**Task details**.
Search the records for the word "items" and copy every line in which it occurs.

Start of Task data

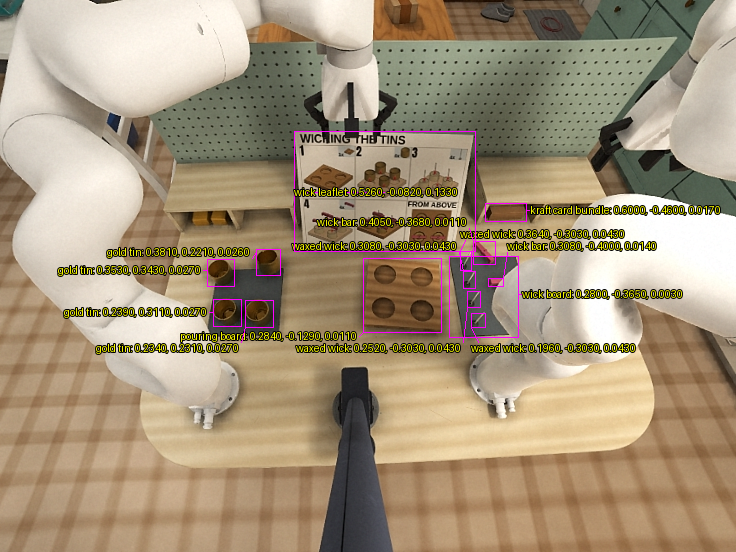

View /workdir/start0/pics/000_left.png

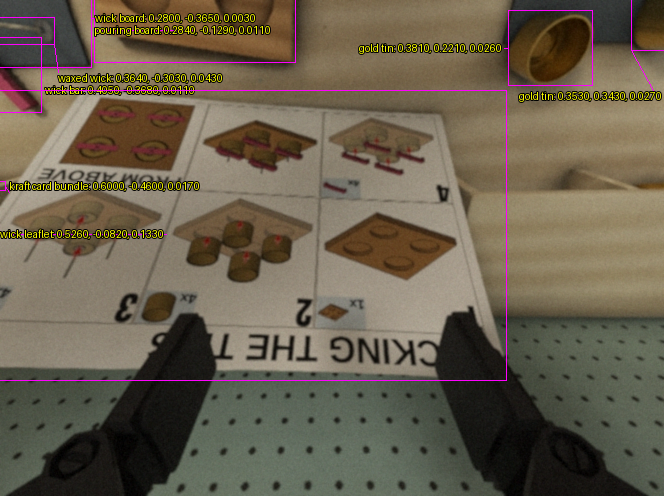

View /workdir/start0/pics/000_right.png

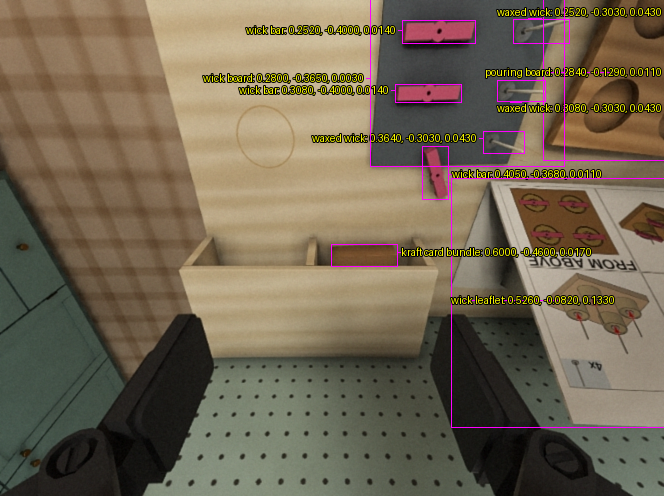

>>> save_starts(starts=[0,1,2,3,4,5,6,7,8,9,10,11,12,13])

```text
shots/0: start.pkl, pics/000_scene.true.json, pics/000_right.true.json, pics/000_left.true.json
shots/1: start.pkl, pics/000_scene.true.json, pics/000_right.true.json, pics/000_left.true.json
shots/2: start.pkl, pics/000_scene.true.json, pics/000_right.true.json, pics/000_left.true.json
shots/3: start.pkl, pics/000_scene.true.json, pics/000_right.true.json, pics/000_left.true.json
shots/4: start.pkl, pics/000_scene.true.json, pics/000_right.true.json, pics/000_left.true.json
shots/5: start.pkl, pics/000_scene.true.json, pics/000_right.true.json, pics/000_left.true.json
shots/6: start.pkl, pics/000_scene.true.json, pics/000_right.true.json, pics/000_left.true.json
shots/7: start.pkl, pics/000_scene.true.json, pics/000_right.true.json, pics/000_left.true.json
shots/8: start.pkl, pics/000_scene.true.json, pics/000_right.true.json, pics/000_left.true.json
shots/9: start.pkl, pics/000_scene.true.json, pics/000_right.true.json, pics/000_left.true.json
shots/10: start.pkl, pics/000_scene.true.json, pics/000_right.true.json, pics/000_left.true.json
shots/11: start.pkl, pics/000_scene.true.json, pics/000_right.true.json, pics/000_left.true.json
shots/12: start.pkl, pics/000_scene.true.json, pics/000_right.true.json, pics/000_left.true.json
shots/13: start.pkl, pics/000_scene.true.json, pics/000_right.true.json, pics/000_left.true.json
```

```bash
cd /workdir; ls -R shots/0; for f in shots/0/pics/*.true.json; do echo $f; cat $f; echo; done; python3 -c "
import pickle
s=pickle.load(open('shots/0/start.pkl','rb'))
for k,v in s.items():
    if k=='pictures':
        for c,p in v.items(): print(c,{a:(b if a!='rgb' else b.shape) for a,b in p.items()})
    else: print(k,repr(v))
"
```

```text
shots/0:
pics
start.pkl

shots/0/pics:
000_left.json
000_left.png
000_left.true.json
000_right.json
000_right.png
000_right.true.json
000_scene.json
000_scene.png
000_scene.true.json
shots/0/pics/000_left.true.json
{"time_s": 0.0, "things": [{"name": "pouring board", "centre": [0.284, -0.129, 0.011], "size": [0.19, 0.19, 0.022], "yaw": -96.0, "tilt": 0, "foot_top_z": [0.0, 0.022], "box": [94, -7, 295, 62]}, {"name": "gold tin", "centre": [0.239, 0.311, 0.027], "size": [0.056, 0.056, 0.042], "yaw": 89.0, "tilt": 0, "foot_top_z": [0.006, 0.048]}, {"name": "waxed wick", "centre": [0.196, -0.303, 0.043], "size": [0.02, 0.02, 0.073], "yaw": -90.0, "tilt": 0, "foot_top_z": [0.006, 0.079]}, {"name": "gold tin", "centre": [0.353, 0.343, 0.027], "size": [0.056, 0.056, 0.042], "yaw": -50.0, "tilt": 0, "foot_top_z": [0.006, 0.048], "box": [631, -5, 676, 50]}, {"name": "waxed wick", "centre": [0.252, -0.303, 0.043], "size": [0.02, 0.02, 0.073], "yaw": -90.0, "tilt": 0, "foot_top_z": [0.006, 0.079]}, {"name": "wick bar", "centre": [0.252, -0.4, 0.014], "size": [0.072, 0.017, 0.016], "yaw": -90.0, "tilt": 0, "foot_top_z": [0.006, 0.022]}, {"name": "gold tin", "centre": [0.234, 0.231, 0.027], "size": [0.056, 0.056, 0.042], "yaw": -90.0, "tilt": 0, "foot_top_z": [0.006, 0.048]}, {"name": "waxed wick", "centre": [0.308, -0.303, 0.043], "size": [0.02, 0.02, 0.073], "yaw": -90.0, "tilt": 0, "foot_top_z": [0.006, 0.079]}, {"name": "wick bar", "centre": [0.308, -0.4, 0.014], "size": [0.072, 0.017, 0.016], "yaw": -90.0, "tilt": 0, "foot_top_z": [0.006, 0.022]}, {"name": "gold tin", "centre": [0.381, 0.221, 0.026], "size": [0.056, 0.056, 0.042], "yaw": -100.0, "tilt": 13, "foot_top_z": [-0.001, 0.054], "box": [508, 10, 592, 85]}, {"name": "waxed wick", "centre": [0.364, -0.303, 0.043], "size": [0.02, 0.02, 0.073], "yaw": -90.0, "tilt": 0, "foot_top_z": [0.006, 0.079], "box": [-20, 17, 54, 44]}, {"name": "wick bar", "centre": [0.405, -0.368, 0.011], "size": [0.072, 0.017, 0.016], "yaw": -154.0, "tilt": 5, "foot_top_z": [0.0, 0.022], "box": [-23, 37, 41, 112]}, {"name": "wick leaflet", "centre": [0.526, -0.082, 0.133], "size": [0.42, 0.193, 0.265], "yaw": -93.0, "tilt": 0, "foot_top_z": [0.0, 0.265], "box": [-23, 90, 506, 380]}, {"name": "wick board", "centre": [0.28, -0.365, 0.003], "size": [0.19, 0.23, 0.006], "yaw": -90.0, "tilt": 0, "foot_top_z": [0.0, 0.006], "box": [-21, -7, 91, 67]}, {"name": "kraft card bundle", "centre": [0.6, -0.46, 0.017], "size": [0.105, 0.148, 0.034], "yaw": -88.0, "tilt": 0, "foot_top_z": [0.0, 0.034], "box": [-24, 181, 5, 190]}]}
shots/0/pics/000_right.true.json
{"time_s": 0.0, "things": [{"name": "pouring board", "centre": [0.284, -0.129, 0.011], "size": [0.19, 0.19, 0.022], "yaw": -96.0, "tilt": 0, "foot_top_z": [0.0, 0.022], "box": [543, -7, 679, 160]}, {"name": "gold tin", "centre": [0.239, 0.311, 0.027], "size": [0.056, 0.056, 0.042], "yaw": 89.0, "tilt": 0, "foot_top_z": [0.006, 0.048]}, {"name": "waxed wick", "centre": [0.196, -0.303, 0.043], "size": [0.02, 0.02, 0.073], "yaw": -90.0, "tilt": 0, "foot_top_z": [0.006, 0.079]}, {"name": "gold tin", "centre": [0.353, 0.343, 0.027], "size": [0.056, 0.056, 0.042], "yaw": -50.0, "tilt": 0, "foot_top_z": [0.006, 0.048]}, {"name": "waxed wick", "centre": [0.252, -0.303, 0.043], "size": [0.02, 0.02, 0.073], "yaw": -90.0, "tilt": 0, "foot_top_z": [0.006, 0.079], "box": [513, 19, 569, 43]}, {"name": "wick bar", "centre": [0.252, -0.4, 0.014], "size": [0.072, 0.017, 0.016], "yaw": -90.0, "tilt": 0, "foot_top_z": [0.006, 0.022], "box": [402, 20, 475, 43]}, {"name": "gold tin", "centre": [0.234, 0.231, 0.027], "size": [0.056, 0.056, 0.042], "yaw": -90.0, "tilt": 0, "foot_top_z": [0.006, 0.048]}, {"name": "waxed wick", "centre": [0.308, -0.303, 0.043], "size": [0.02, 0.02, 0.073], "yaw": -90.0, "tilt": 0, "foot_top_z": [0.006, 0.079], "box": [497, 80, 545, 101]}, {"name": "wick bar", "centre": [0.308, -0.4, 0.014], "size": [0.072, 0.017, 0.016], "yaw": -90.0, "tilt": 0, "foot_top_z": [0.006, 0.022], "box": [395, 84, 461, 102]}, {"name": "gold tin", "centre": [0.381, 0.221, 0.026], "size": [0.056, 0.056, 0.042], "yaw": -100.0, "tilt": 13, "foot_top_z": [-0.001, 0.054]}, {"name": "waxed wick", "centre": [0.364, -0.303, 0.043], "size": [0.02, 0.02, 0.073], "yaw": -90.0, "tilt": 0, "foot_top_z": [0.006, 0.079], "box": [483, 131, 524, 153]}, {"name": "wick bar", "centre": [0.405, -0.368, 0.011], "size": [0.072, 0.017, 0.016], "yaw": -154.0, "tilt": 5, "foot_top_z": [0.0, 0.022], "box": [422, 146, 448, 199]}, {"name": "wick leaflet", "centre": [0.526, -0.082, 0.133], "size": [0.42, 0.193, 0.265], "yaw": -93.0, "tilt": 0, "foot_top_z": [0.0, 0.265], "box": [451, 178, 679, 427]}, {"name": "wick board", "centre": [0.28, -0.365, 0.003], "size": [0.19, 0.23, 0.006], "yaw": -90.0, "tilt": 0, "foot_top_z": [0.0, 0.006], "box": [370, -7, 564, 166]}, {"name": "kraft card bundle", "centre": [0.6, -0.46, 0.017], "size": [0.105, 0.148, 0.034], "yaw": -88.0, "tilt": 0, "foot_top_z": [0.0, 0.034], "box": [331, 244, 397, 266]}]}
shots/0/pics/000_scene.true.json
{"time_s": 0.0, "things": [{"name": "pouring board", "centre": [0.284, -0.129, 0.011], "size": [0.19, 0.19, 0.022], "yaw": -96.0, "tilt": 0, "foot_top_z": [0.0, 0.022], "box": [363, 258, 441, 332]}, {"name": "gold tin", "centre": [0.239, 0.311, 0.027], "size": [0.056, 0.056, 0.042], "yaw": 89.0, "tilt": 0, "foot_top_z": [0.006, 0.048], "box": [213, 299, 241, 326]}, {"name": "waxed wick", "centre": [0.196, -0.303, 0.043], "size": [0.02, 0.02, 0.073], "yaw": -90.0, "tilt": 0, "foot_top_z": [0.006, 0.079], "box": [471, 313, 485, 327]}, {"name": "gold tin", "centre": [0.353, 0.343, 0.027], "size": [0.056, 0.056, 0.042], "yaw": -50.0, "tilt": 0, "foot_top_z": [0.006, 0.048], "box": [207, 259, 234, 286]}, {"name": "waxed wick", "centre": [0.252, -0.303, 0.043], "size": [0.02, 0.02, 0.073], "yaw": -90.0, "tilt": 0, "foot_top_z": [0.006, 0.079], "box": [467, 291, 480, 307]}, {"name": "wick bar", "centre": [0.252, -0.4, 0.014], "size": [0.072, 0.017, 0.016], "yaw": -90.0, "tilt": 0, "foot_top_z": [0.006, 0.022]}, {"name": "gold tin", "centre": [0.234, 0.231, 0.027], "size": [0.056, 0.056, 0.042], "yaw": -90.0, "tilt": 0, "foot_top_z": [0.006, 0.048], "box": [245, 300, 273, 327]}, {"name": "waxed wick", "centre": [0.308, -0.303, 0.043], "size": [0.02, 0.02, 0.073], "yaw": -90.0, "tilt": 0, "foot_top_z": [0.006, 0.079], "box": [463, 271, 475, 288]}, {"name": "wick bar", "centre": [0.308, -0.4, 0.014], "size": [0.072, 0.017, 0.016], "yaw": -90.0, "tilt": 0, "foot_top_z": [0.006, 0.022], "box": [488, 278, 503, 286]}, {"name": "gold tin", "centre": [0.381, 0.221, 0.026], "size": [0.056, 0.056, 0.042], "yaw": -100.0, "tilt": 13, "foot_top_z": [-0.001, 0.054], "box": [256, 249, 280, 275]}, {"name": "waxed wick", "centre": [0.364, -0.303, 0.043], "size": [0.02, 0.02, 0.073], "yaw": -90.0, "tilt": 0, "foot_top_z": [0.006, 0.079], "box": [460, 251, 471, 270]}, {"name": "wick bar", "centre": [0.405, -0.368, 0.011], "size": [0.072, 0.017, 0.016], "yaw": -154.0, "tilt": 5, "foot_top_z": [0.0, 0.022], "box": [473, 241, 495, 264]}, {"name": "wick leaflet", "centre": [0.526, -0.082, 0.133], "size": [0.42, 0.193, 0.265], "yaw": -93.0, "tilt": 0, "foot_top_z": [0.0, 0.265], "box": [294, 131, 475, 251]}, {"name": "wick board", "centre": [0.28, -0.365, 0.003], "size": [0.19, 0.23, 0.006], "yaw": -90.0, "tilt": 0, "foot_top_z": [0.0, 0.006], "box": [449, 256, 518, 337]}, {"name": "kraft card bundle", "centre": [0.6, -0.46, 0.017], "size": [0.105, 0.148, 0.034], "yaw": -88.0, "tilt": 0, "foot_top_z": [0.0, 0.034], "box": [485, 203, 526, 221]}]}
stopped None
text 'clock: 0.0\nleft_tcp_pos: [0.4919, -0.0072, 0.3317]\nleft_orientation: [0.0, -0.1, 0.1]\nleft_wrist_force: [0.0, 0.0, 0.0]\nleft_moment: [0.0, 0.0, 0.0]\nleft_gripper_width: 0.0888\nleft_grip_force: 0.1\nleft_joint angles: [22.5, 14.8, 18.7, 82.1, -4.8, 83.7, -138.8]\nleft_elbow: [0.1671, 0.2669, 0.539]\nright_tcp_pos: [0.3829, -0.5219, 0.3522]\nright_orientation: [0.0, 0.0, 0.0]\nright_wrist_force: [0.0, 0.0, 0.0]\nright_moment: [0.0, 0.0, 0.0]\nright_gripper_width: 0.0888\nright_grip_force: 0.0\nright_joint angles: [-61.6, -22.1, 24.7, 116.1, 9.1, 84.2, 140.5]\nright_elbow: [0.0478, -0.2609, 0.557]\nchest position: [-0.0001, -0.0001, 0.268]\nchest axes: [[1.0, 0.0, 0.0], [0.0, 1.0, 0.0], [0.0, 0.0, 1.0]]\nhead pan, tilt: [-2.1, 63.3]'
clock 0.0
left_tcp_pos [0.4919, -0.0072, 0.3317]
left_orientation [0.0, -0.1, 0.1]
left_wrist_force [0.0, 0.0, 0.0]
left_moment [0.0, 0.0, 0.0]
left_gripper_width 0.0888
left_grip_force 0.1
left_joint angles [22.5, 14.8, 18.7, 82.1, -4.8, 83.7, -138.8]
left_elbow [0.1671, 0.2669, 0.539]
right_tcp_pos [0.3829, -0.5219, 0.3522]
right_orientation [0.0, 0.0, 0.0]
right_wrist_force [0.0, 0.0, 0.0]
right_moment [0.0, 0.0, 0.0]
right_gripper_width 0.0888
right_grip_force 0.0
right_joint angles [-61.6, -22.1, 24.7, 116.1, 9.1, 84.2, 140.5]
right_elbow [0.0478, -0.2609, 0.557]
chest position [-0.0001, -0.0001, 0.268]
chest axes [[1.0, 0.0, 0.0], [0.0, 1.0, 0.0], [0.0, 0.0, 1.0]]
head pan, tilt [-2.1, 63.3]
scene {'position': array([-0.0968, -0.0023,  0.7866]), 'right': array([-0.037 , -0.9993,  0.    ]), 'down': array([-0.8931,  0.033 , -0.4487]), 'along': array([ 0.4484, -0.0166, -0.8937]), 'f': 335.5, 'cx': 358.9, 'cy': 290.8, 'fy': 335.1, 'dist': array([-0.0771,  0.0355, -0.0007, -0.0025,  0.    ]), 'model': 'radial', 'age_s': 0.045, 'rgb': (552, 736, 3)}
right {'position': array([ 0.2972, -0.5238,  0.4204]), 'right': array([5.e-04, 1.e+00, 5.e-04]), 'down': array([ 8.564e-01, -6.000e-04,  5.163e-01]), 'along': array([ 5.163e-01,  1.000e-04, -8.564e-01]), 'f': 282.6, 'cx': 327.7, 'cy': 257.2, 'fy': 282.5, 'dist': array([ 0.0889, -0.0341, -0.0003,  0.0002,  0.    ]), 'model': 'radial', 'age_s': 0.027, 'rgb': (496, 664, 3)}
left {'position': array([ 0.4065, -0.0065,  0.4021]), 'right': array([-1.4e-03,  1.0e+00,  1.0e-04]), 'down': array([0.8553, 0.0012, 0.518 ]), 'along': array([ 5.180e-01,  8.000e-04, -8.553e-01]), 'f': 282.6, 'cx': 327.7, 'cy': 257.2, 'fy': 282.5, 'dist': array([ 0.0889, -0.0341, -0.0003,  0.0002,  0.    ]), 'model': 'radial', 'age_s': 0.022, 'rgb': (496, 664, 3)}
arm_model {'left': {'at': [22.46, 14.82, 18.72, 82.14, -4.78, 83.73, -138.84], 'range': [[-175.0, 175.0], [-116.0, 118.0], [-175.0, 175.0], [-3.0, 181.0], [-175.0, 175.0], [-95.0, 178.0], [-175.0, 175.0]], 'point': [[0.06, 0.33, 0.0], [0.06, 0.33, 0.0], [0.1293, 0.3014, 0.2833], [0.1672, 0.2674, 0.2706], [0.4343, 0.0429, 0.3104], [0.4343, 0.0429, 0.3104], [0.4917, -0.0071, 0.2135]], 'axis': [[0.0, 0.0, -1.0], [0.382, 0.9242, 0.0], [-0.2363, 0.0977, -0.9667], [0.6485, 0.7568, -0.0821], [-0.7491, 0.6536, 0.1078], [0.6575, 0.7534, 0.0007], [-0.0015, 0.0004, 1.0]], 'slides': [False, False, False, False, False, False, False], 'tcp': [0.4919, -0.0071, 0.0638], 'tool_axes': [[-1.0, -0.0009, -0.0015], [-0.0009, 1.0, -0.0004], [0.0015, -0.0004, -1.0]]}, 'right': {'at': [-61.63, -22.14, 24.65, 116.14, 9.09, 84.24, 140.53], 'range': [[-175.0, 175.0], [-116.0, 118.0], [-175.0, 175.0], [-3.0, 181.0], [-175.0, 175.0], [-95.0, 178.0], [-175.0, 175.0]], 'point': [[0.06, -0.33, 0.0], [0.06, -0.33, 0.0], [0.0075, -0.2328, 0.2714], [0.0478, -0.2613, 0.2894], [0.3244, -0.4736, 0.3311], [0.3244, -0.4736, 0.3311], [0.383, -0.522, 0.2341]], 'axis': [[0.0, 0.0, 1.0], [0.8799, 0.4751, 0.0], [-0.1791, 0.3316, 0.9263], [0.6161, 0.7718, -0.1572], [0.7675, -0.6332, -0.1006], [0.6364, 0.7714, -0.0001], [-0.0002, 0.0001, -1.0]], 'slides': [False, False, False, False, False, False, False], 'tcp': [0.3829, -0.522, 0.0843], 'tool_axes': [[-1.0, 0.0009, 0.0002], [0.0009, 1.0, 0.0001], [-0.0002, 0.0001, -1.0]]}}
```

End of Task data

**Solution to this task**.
for k,v in s.items():
        for c,p in v.items(): print(c,{a:(b if a!='rgb' else b.shape) for a,b in p.items()})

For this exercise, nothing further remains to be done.